Central Bank of Turkey withdraws approximately $55 billion from market in anticipation of upcoming interest rate decision
The Turkish Central Bank has resumed its rate cuts, lowering its key policy rate by 300 basis points to 43% in July 2025. This decision comes after a period of easing inflation and stabilizing economic conditions, following a peak of 75% inflation in May 2024.
The central bank's move is a cautious, data-driven approach aimed at supporting economic growth while maintaining monetary discipline to reach inflation targets. Inflation in June 2025 stood at 35.05%, higher than expected, but the bank remains confident that disinflation will continue.
The central bank aims to maintain a tight monetary policy stance until the medium-term 5% inflation target is reached, signaling a measured easing rather than a full relaxation of policy. Despite the rate cuts, the real interest rate remains positive, which economists see as a supportive factor for continued disinflation and economic stability.
However, premature easing could potentially weaken the Turkish lira and rekindle inflation if not carefully managed. The bank is also monitoring geopolitical developments and trade protectionism closely, suggesting external risks to inflation control and currency stability remain.

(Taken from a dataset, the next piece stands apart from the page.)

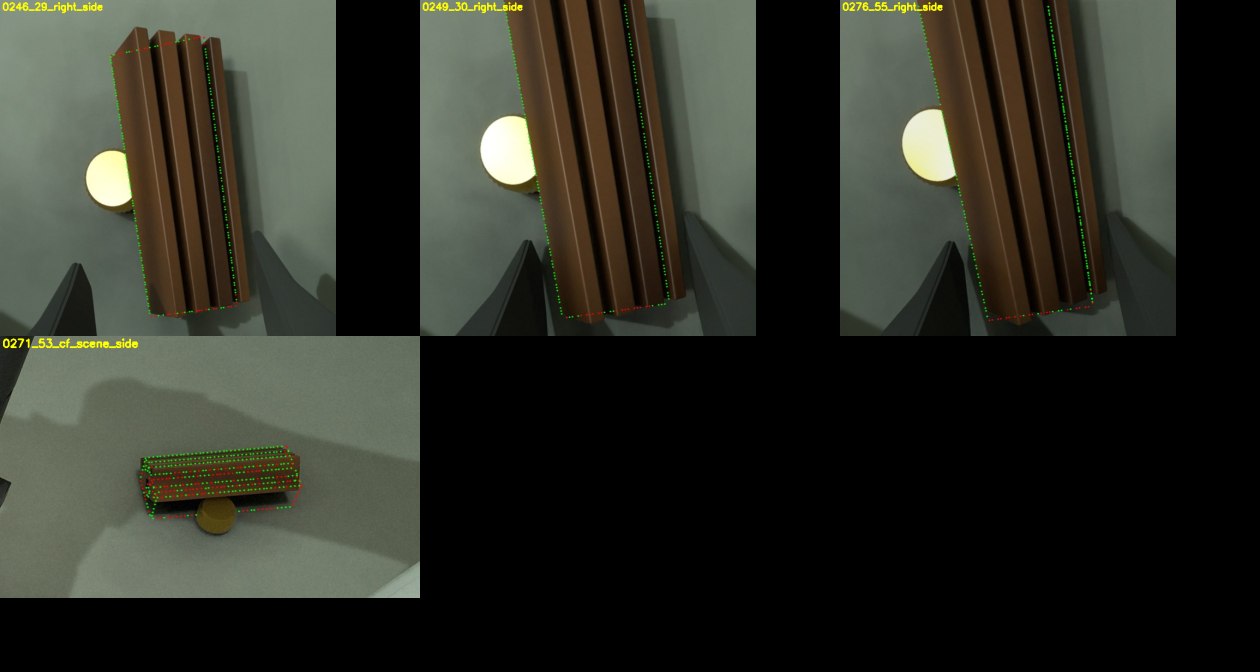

The July Survey of Market Participants projects the year-end policy rate at 36.16%. The central bank has withdrawn ₺2.26 trillion ($55 billion) from the financial system on July 11 and has been consistently withdrawing liquidity since then, aiming to contain inflationary expectations and support the Turkish lira.
The rate cuts followed an earlier hike in April to 46%, a response to political tensions and currency volatility after the arrest of Istanbul’s mayor, a key opposition figure. The July cut was somewhat larger than market expectations and nearly reversed the previous April hike, signaling cautious confidence in economic recovery and inflation moderation.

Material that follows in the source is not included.